A friend of Abokaf, Siham Elmour, also studies medicine. Elmour, 19, considers herself fortunate because her family has supported her decision, despite the years of training.
“My father knows my life will be one of study, but the family also knows it is something that will be helpful in the world,” says Elmour, one of 11 children.
Her family also hopes she will close some of the gaps between Bedouin society and the rest of Israel. Elmour and three of her sisters also students at Ben-Gurion are among the new wave of confident and educated young Bedouin women.
Elmour says she believes that growing up under difficult circumstances may foster the urge to make a difference.
“We are going to try to solve the problems because we come from within the culture,” she says.
The Center for Bedouin Studies and Development at Ben-Gurion helps to coordinate the university experience for the Bedouin students. The center is charged with advancing higher education among the Bedouin and provides scholarships, counseling and special university preparation programs for high school students and graduates.
Established a decade ago with the help of Robert Arnow, a New York City real estate developer and former chairman of the university’s board, the center also aims to promote academic research about the Bedouins.
With a population of 200,000, the Bedouins comprise one-quarter of the total Negev population.
“For an American Jew to be identified with Bedouins in the Negev is very important,” Arnow said at a ceremony this month marking the institute’s 10th birthday. “It has to do with values, Jewish values.”
The university has gone from having almost no Bedouin students two decades ago to 420 male and female Bedouin students today. Before 1990 there was only one female graduate student. Since 2000, many more have gone on to do graduate work.
The university is especially proud of its first female Bedouin student to graduate as a medical doctor. Dr.

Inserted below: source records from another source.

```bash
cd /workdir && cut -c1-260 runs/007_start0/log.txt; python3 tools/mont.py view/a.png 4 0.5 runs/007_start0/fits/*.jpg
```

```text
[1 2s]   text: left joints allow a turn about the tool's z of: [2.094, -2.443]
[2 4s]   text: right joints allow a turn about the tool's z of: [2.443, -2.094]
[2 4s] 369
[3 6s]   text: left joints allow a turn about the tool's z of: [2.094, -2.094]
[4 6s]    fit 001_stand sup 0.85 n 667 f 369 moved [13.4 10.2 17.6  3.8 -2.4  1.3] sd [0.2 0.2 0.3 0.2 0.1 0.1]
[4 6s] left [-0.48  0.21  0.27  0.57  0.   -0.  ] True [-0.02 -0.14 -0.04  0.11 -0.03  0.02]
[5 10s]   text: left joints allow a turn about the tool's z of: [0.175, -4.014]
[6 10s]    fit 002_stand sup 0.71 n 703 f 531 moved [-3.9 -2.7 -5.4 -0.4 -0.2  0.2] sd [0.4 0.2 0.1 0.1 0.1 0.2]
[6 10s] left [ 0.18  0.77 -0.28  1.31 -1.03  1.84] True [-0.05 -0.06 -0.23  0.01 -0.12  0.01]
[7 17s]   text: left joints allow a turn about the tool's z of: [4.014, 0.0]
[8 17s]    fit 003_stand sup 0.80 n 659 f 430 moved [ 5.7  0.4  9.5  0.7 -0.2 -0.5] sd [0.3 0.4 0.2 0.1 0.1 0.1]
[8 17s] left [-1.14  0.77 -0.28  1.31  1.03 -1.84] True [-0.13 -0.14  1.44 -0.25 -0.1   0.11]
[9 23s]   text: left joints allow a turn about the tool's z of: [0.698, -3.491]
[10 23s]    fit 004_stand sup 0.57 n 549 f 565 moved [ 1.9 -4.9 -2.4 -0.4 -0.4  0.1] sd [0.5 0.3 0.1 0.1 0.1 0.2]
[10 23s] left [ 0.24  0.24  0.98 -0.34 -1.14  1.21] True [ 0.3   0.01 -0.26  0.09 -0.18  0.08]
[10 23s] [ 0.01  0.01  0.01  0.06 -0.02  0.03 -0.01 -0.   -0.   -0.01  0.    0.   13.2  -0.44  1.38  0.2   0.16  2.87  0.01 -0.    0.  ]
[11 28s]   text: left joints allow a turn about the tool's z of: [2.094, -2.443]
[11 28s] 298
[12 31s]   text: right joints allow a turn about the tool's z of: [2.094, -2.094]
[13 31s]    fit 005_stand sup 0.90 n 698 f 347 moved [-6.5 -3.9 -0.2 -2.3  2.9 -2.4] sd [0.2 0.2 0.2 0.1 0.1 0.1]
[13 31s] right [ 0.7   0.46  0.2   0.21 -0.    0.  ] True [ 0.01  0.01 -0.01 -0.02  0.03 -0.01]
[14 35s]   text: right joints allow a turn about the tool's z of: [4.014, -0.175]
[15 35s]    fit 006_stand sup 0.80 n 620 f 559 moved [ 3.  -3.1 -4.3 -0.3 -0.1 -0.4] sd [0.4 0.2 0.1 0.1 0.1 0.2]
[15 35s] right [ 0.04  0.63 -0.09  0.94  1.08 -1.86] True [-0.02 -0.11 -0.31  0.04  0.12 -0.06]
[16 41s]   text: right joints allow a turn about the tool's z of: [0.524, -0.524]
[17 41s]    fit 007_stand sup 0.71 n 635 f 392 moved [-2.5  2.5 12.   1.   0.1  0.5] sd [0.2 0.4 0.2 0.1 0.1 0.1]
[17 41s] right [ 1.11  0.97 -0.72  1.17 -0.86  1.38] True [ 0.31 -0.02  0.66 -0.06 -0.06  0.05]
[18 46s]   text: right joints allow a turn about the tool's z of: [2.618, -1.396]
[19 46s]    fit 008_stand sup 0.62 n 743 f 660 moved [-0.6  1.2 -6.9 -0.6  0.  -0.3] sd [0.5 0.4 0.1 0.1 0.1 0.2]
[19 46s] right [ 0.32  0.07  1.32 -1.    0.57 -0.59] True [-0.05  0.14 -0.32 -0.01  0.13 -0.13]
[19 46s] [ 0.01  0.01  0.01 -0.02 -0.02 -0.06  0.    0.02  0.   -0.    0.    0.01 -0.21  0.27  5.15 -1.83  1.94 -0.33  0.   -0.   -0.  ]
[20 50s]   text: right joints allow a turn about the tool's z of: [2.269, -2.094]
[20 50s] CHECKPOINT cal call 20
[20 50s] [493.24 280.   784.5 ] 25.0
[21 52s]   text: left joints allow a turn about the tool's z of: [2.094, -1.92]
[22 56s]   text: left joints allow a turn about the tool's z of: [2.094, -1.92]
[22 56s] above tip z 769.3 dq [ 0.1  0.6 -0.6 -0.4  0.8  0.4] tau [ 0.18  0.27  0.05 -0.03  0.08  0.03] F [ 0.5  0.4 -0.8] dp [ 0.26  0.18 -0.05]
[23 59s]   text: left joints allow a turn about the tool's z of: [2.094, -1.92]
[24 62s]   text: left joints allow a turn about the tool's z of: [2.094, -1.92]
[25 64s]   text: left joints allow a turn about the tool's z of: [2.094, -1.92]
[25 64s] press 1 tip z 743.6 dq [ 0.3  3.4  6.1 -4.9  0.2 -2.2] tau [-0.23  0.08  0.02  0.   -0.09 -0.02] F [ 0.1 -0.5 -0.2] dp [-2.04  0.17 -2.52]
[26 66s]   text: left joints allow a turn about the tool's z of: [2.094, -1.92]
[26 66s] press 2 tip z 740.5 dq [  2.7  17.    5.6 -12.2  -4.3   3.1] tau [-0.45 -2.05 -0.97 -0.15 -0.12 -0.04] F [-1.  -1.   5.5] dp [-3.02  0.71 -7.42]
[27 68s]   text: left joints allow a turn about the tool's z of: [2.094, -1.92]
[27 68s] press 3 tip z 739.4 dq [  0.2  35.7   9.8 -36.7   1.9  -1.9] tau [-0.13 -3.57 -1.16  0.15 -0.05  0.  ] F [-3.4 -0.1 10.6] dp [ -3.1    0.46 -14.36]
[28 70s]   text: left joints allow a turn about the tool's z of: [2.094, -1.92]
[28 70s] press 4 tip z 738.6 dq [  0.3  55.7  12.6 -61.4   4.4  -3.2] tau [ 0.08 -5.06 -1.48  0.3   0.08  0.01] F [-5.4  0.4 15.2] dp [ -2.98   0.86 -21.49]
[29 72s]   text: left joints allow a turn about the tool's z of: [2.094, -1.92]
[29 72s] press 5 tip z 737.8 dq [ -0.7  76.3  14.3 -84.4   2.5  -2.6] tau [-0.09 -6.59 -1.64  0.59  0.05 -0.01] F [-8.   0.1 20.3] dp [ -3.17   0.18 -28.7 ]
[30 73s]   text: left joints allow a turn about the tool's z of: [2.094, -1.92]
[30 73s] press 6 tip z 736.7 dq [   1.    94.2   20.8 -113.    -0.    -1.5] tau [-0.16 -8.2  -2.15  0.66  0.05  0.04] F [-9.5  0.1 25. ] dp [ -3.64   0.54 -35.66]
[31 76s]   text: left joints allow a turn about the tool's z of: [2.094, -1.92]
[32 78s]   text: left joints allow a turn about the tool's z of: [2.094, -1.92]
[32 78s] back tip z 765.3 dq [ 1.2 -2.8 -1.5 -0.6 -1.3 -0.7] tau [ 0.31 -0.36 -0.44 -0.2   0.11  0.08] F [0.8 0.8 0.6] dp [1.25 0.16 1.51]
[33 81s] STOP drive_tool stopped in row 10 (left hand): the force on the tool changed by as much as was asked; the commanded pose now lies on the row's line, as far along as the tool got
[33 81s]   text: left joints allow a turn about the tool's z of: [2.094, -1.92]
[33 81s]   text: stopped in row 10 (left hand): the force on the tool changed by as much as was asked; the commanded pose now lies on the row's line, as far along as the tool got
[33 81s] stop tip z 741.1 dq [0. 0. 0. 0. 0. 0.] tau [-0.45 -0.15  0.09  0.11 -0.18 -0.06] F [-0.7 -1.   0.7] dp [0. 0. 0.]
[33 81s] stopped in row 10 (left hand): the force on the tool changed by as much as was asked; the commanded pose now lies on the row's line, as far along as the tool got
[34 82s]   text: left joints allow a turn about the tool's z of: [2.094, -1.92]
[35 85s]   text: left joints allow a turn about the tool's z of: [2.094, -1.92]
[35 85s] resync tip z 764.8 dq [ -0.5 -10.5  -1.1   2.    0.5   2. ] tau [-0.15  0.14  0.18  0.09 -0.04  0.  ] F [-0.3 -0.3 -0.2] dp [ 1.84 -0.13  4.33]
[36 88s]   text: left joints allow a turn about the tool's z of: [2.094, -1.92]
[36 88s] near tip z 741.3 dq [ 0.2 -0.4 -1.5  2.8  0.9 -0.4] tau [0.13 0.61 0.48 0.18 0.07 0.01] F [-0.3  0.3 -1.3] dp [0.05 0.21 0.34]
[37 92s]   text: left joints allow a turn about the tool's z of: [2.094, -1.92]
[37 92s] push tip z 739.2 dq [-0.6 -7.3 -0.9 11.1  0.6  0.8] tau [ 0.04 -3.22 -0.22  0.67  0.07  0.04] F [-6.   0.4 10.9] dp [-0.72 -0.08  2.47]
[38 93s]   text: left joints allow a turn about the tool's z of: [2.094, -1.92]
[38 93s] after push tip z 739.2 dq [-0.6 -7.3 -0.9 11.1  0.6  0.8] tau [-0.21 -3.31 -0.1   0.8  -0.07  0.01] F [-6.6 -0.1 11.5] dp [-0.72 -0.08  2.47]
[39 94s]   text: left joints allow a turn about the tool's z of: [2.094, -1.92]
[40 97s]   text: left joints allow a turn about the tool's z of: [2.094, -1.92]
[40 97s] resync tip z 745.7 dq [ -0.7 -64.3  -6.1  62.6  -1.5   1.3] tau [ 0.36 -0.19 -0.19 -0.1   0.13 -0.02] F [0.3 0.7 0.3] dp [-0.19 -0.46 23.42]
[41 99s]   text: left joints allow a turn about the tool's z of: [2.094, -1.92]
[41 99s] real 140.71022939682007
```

Rania Okabi graduated last year and is now doing her residency in obstetrics and gynecology, hoping to increase the presence of Bedouin women in the health field.
Most female Bedouin students focus on the humanities and social sciences, though the school is trying to interest male and female students in studying science and technology.
As Bedouin society becomes more integrated into the modern Israeli market, more Bedouin students need to learn scientific fields, said Ismael Abu-Saad, director of the university’s Center for Bedouin Studies and Development.
The center also strives to increase the number of Bedouin students preparing for such professions as nursing, physical therapy and social work, much-needed services in Bedouin communities.
Schools in Bedouin areas can be substandard, creating a challenge for students who seek university admission. To help such students, Ben-Gurion University has created yearlong preparatory programs in fields including medicine and social work.
Abokaf says of the preparatory program: “It helped us prove ourselves.”
She and many of her Bedouin peers are often found at the university’s main library using the books and computers electricity can be scarce in their villages. Some students described having to study by candlelight at home and being asked to help with younger siblings instead of focusing on their studies.
Saffa Algaar, 23, is one of just two female Bedouin students in the geography department. Families have been reluctant to let their daughters major in the subject because it involves field trips, some of them overnight, to various parts of the country.
Algaar says family members have backed her academic choice, though when she travels they remind her that they are only as far as her cellular phone.
“They let me go but they don’t stop calling, asking, ‘Where are you? What are you doing? When will you be coming home?’ ” she says.
Yet in talking about her family’s economic plight a! nd the w ork her mother has done to help fund her studies, Algaar says, “When our economic situation improves, everything else will also improve.”